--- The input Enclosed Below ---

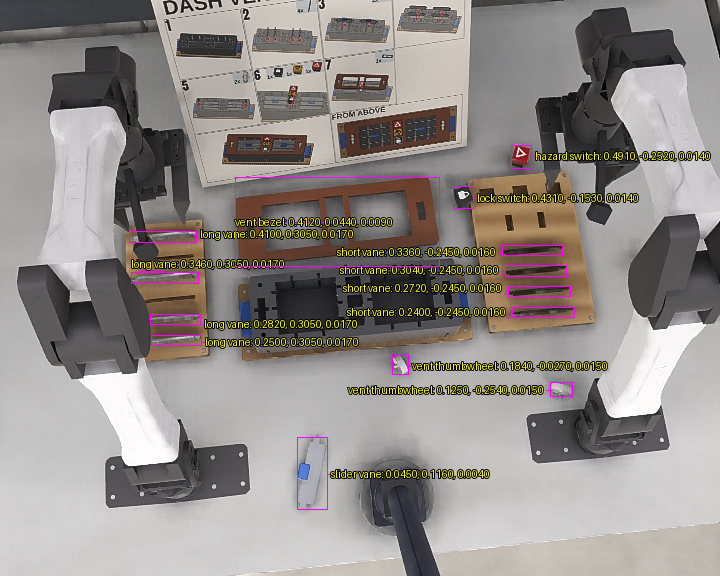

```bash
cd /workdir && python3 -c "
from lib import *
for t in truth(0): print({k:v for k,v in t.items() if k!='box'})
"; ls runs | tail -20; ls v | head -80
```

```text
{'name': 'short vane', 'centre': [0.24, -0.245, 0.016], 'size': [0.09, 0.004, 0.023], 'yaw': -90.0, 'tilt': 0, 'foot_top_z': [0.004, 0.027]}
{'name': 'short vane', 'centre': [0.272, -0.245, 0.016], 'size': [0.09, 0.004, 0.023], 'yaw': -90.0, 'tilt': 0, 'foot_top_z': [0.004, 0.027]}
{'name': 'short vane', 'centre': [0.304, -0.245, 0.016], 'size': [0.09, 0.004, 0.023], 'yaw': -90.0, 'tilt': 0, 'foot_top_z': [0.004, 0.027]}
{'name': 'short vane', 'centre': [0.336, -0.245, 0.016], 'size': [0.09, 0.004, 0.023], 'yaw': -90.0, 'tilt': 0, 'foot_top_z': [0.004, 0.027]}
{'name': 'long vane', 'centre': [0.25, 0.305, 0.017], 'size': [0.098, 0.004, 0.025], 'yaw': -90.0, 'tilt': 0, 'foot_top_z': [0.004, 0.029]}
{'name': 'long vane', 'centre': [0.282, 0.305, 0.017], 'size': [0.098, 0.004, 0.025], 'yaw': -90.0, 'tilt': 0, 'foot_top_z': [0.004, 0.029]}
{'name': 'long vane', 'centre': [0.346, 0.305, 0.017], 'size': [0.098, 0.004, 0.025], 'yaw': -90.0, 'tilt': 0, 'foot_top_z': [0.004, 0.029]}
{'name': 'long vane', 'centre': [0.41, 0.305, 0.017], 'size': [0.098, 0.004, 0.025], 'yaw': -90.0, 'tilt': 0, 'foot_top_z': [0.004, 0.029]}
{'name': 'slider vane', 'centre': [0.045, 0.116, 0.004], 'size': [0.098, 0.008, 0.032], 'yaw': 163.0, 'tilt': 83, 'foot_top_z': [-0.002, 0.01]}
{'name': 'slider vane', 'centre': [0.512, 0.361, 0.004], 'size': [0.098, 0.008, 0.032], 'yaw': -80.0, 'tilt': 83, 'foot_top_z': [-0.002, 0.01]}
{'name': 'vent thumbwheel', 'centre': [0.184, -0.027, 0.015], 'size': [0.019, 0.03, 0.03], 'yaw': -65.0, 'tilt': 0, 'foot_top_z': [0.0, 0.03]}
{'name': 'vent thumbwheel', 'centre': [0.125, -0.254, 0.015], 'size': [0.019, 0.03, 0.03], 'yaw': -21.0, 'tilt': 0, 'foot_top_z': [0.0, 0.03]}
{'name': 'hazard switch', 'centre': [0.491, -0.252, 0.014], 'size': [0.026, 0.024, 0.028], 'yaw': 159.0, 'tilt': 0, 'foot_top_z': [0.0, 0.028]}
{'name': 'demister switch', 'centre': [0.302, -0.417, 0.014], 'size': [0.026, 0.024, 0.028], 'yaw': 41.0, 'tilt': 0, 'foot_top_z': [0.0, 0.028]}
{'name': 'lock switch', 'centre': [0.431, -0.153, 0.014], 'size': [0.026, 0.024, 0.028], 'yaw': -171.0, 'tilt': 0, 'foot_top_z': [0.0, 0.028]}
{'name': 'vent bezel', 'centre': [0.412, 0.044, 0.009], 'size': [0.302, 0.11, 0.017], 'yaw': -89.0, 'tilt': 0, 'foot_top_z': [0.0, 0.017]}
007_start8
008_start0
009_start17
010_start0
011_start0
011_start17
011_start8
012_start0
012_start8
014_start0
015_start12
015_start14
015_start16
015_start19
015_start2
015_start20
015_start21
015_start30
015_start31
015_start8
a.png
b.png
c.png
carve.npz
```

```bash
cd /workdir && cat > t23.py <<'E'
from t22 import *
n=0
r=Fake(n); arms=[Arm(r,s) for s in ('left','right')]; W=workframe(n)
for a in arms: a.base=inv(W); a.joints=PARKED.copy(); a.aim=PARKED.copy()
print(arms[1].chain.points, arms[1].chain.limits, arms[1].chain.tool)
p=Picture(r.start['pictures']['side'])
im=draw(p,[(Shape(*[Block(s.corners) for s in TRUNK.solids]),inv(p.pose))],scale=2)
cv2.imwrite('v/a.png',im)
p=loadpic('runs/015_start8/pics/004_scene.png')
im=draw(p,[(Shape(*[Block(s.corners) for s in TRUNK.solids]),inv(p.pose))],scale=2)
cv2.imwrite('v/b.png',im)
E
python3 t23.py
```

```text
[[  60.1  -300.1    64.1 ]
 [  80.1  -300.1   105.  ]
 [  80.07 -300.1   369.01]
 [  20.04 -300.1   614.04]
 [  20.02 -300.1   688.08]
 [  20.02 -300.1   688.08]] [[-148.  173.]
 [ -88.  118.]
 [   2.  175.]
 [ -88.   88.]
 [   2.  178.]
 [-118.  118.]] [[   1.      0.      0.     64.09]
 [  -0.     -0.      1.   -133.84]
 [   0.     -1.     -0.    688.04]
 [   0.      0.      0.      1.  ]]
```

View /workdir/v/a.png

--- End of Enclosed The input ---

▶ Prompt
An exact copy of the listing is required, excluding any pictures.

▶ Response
```bash
cd /workdir && python3 -c "
from lib import *
for t in truth(0): print({k:v for k,v in t.items() if k!='box'})
"; ls runs | tail -20; ls v | head -80
```

```text
{'name': 'short vane', 'centre': [0.24, -0.245, 0.016], 'size': [0.09, 0.004, 0.023], 'yaw': -90.0, 'tilt': 0, 'foot_top_z': [0.004, 0.027]}
{'name': 'short vane', 'centre': [0.272, -0.245, 0.016], 'size': [0.09, 0.004, 0.023], 'yaw': -90.0, 'tilt': 0, 'foot_top_z': [0.004, 0.027]}
{'name': 'short vane', 'centre': [0.304, -0.245, 0.016], 'size': [0.09, 0.004, 0.023], 'yaw': -90.0, 'tilt': 0, 'foot_top_z': [0.004, 0.027]}
{'name': 'short vane', 'centre': [0.336, -0.245, 0.016], 'size': [0.09, 0.004, 0.023], 'yaw': -90.0, 'tilt': 0, 'foot_top_z': [0.004, 0.027]}
{'name': 'long vane', 'centre': [0.25, 0.305, 0.017], 'size': [0.098, 0.004, 0.025], 'yaw': -90.0, 'tilt': 0, 'foot_top_z': [0.004, 0.029]}
{'name': 'long vane', 'centre': [0.282, 0.305, 0.017], 'size': [0.098, 0.004, 0.025], 'yaw': -90.0, 'tilt': 0, 'foot_top_z': [0.004, 0.029]}
{'name': 'long vane', 'centre': [0.346, 0.305, 0.017], 'size': [0.098, 0.004, 0.025], 'yaw': -90.0, 'tilt': 0, 'foot_top_z': [0.004, 0.029]}
{'name': 'long vane', 'centre': [0.41, 0.305, 0.017], 'size': [0.098, 0.004, 0.025], 'yaw': -90.0, 'tilt': 0, 'foot_top_z': [0.004, 0.029]}
{'name': 'slider vane', 'centre': [0.045, 0.116, 0.004], 'size': [0.098, 0.008, 0.032], 'yaw': 163.0, 'tilt': 83, 'foot_top_z': [-0.002, 0.01]}
{'name': 'slider vane', 'centre': [0.512, 0.361, 0.004], 'size': [0.098, 0.008, 0.032], 'yaw': -80.0, 'tilt': 83, 'foot_top_z': [-0.002, 0.01]}
{'name': 'vent thumbwheel', 'centre': [0.184, -0.027, 0.015], 'size': [0.019, 0.03, 0.03], 'yaw': -65.0, 'tilt': 0, 'foot_top_z': [0.0, 0.03]}
{'name': 'vent thumbwheel', 'centre': [0.125, -0.254, 0.015], 'size': [0.019, 0.03, 0.03], 'yaw': -21.0, 'tilt': 0, 'foot_top_z': [0.0, 0.03]}
{'name': 'hazard switch', 'centre': [0.491, -0.252, 0.014], 'size': [0.026, 0.024, 0.028], 'yaw': 159.0, 'tilt': 0, 'foot_top_z': [0.0, 0.028]}
{'name': 'demister switch', 'centre': [0.302, -0.417, 0.014], 'size': [0.026, 0.024, 0.028], 'yaw': 41.0, 'tilt': 0, 'foot_top_z': [0.0, 0.028]}
{'name': 'lock switch', 'centre': [0.431, -0.153, 0.014], 'size': [0.026, 0.024, 0.028], 'yaw': -171.0, 'tilt': 0, 'foot_top_z': [0.0, 0.028]}
{'name': 'vent bezel', 'centre': [0.412, 0.044, 0.009], 'size': [0.302, 0.11, 0.017], 'yaw': -89.0, 'tilt': 0, 'foot_top_z': [0.0, 0.017]}
007_start8
008_start0
009_start17
010_start0
011_start0
011_start17
011_start8
012_start0
012_start8
014_start0
015_start12
015_start14
015_start16
015_start19
015_start2
015_start20
015_start21
015_start30
015_start31
015_start8
a.png
b.png
c.png
carve.npz
```

```bash
cd /workdir && cat > t23.py <<'E'
from t22 import *
n=0
r=Fake(n); arms=[Arm(r,s) for s in ('left','right')]; W=workframe(n)
for a in arms: a.base=inv(W); a.joints=PARKED.copy(); a.aim=PARKED.copy()
print(arms[1].chain.points, arms[1].chain.limits, arms[1].chain.tool)
p=Picture(r.start['pictures']['side'])
im=draw(p,[(Shape(*[Block(s.corners) for s in TRUNK.solids]),inv(p.pose))],scale=2)
cv2.imwrite('v/a.png',im)
p=loadpic('runs/015_start8/pics/004_scene.png')
im=draw(p,[(Shape(*[Block(s.corners) for s in TRUNK.solids]),inv(p.pose))],scale=2)
cv2.imwrite('v/b.png',im)
E
python3 t23.py
```

```text
[[  60.1  -300.1    64.1 ]
 [  80.1  -300.1   105.  ]
 [  80.07 -300.1   369.01]
 [  20.04 -300.1   614.04]
 [  20.02 -300.1   688.08]
 [  20.02 -300.1   688.08]] [[-148.  173.]
 [ -88.  118.]
 [   2.  175.]
 [ -88.   88.]
 [   2.  178.]
 [-118.  118.]] [[   1.      0.      0.     64.09]
 [  -0.     -0.      1.   -133.84]
 [   0.     -1.     -0.    688.04]
 [   0.      0.      0.      1.  ]]
```

View /workdir/v/a.png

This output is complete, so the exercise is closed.